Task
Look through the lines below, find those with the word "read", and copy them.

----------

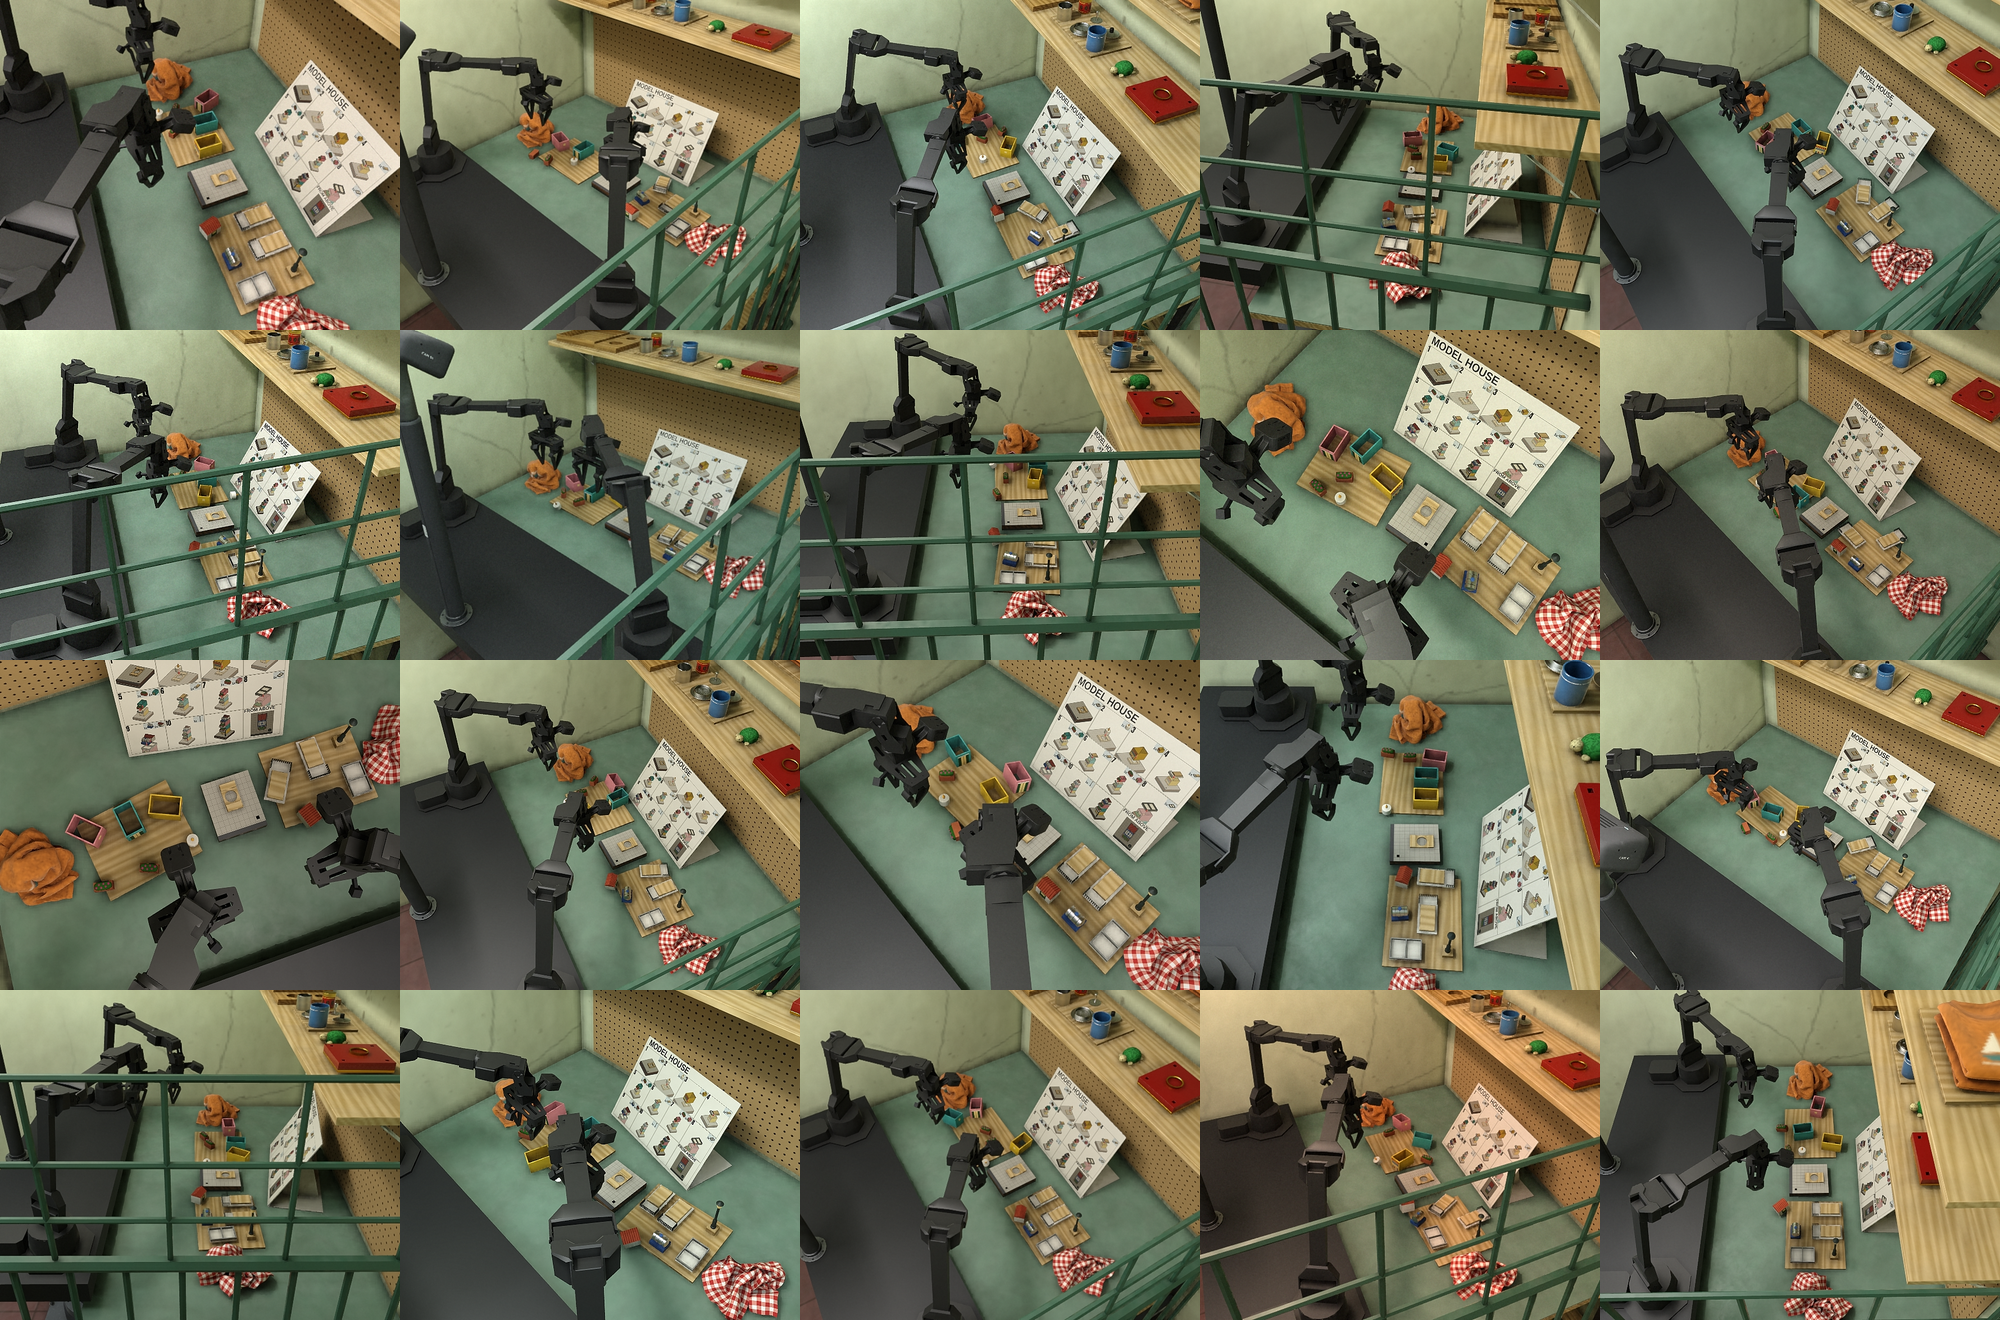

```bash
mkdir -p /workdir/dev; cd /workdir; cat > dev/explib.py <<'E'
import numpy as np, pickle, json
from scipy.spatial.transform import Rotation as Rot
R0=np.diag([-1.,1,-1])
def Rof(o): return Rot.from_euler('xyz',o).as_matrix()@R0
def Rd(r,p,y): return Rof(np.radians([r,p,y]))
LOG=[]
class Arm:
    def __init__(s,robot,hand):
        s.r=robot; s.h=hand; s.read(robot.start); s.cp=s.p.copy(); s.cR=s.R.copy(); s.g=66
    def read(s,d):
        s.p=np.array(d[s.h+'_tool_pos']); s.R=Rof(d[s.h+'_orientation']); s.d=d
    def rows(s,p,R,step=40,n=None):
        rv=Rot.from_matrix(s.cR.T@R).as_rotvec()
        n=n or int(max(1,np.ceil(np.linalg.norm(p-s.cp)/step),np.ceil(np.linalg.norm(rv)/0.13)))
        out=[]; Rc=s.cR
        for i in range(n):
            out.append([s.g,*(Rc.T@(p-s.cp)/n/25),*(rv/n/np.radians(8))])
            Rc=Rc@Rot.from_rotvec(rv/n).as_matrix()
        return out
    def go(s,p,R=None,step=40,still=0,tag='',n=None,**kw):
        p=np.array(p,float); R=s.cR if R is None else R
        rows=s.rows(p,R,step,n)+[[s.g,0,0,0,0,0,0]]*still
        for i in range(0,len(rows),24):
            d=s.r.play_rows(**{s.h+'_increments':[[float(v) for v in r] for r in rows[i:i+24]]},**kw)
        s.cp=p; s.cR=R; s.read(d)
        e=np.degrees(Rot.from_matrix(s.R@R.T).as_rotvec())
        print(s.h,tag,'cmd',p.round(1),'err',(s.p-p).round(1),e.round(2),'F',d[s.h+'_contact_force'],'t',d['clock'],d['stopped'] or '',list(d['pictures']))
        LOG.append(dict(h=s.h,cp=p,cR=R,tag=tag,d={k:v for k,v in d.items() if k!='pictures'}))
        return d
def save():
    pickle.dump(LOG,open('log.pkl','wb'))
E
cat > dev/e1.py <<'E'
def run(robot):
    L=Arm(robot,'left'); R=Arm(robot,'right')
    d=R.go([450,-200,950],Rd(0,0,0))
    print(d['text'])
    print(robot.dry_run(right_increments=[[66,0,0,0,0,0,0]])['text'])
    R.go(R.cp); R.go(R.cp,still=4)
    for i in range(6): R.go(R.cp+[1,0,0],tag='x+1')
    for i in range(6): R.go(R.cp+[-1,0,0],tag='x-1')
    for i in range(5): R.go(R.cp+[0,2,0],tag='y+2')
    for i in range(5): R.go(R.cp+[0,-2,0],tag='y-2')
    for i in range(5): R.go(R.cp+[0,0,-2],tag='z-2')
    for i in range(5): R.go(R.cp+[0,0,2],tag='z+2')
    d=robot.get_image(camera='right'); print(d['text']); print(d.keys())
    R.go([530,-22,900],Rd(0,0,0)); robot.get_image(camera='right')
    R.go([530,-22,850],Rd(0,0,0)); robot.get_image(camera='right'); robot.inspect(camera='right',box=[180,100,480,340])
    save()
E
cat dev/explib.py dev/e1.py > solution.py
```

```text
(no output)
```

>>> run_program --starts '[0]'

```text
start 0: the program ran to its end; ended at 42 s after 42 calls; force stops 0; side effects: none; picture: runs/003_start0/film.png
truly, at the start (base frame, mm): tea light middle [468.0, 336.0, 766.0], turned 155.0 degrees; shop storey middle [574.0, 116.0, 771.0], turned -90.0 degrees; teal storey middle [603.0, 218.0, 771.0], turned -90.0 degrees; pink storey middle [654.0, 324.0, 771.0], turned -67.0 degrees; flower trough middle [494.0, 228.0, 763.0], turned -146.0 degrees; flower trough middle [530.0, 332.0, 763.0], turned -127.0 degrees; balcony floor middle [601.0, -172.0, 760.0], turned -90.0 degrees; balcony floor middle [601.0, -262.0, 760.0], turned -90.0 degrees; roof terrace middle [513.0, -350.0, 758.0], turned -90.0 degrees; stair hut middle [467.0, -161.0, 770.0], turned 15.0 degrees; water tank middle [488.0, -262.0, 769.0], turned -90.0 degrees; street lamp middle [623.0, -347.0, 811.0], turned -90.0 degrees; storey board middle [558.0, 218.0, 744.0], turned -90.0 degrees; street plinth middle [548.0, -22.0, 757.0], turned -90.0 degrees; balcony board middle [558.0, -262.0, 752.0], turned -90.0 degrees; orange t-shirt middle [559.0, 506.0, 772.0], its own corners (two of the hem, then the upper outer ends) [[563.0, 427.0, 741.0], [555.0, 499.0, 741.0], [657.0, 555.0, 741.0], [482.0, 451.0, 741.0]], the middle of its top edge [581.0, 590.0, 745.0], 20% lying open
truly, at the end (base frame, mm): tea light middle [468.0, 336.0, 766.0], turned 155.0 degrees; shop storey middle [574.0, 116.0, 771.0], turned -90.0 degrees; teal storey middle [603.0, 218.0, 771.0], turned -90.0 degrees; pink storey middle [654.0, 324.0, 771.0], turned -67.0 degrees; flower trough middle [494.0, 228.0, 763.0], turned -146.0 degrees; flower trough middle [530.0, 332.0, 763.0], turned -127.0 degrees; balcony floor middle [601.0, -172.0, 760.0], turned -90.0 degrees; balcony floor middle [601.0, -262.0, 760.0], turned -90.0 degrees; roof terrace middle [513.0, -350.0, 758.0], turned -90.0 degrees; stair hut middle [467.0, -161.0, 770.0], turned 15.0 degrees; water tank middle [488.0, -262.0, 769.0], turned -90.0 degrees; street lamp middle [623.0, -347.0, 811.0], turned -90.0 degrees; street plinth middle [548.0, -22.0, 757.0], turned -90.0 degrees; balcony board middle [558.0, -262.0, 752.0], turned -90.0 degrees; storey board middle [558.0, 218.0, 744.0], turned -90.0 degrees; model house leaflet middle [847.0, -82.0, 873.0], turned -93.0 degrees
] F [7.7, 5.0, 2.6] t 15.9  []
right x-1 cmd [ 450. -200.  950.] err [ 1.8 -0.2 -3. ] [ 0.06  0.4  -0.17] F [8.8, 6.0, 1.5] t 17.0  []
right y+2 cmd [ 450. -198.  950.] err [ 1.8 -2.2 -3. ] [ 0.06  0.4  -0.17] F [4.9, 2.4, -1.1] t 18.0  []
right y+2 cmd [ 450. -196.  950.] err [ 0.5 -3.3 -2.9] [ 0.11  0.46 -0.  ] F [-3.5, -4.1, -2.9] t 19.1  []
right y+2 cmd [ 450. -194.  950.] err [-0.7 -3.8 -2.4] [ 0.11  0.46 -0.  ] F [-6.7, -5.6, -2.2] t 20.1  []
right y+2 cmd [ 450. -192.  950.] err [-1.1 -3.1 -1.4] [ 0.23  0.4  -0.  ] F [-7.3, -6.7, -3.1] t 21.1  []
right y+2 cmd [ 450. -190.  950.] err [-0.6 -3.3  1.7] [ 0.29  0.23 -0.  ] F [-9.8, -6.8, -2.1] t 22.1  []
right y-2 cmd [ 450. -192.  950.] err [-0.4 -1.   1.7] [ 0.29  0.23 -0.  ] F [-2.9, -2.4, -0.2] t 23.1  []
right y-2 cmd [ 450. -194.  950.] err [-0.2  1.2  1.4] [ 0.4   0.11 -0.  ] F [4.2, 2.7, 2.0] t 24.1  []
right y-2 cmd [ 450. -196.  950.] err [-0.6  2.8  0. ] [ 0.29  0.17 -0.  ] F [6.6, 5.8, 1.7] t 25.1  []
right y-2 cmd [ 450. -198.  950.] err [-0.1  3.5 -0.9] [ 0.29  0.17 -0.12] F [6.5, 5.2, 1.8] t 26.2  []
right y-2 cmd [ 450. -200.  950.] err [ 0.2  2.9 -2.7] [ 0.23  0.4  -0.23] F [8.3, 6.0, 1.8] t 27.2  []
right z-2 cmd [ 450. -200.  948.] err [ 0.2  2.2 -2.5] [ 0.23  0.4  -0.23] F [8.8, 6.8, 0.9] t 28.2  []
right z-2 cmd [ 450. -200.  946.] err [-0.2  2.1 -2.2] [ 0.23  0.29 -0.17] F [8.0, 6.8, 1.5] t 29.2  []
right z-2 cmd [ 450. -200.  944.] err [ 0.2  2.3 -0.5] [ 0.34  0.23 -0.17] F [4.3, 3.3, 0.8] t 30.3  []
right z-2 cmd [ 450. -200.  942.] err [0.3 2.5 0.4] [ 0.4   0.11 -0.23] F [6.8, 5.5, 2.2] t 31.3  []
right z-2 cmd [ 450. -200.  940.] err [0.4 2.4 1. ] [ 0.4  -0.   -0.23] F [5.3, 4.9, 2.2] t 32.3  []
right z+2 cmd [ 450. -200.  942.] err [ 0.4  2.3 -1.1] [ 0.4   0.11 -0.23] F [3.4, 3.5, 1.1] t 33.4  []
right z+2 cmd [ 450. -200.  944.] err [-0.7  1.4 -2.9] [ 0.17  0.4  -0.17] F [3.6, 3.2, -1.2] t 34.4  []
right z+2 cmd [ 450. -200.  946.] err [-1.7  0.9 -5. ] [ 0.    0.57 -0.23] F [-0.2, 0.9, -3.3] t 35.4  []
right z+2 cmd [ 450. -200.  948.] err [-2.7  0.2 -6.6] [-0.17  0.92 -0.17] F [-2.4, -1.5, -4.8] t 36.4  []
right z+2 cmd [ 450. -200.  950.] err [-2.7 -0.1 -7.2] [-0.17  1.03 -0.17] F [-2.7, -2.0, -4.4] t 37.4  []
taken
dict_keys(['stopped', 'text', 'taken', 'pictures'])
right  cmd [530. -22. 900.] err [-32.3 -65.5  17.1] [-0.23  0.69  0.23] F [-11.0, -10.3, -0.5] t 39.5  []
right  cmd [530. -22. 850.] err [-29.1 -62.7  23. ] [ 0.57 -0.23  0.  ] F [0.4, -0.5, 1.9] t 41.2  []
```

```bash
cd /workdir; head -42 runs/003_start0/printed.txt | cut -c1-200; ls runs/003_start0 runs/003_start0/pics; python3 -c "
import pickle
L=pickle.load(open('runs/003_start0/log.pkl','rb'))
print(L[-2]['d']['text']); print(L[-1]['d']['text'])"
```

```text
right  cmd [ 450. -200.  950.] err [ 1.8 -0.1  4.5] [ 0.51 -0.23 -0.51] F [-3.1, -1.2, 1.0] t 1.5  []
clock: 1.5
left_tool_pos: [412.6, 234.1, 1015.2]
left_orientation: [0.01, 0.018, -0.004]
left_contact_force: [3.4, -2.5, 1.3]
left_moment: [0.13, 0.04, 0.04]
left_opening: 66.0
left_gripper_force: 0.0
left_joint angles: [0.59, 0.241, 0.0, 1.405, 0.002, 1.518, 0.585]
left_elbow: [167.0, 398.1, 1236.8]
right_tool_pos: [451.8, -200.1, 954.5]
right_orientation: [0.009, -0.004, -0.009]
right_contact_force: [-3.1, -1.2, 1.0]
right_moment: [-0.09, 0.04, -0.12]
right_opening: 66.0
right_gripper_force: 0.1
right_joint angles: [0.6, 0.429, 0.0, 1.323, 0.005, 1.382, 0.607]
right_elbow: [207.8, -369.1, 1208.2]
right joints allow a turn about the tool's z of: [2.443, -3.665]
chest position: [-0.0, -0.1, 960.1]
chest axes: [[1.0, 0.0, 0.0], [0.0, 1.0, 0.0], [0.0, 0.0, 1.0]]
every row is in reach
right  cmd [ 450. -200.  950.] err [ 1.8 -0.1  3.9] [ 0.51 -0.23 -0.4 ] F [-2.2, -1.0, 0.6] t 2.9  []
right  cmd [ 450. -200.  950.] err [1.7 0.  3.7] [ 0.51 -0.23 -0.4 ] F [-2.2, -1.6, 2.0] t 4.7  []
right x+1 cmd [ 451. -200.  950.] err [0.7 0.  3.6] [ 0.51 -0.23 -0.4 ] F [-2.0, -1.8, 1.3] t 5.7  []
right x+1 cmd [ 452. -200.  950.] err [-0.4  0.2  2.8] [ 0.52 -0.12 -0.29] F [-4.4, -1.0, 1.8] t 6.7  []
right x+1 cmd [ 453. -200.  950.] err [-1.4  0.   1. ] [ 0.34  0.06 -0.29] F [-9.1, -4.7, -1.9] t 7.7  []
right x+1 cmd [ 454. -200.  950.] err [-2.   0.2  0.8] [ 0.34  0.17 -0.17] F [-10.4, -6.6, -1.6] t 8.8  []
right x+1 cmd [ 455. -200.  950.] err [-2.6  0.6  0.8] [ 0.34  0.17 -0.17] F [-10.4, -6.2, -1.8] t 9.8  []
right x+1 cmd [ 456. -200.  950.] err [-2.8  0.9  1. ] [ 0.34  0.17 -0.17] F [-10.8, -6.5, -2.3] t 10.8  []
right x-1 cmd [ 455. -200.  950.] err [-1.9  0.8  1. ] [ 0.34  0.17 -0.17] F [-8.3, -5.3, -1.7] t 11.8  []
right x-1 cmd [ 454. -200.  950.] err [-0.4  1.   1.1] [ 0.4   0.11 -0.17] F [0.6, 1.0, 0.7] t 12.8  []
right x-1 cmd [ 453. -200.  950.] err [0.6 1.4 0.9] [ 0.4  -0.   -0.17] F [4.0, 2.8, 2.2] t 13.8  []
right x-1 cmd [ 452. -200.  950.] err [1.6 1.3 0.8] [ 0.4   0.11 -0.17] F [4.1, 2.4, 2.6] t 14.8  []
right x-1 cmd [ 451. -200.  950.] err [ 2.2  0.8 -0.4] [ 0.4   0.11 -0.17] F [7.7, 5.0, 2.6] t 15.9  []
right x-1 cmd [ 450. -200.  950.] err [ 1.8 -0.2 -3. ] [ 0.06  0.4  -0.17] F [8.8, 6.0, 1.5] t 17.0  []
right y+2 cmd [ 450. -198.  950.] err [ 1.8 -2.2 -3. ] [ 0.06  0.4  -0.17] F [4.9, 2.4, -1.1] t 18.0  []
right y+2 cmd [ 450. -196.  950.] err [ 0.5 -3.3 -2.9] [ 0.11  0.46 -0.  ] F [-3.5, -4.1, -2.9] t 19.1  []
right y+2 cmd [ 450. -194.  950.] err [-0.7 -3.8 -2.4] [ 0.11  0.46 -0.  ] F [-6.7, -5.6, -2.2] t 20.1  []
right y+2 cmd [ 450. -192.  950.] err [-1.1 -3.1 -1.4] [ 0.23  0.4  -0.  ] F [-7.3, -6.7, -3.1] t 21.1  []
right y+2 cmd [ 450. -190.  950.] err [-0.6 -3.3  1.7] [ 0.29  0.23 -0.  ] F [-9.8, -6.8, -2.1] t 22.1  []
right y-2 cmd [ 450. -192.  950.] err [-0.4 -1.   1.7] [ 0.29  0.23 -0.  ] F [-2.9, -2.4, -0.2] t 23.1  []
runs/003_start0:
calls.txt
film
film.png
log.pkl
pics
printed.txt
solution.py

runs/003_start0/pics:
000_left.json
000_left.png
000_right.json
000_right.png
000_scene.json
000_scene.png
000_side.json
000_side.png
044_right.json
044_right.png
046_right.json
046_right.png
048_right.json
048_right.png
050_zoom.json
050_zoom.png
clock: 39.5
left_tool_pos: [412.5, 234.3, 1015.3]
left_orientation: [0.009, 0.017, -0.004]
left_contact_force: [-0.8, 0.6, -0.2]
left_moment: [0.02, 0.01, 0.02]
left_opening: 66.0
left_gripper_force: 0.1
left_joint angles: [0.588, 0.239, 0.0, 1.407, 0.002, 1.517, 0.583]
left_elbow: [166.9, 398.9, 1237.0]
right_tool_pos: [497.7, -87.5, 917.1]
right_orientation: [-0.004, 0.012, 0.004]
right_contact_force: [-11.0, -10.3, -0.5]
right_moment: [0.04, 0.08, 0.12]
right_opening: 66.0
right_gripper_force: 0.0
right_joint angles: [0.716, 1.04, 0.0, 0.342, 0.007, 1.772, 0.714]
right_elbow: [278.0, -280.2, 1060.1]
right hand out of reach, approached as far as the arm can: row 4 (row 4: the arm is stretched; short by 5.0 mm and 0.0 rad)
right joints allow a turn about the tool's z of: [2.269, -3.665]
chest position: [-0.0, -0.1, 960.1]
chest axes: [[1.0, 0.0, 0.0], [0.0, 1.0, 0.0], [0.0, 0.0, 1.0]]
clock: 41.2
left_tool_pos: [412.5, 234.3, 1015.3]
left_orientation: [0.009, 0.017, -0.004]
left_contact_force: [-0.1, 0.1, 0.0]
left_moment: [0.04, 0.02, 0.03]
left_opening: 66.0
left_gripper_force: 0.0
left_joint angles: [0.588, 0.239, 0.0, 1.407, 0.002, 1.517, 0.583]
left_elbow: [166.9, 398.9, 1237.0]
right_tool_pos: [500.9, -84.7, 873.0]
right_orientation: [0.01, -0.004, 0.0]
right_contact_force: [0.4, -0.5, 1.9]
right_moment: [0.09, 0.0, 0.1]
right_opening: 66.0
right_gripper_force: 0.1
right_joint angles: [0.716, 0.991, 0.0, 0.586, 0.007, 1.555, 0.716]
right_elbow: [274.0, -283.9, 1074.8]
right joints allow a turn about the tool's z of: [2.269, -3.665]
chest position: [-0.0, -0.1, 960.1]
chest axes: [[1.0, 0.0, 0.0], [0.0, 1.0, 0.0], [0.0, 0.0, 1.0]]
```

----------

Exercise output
        s.r=robot; s.h=hand; s.read(robot.start); s.cp=s.p.copy(); s.cR=s.R.copy(); s.g=66
    def read(s,d):
        s.cp=p; s.cR=R; s.read(d)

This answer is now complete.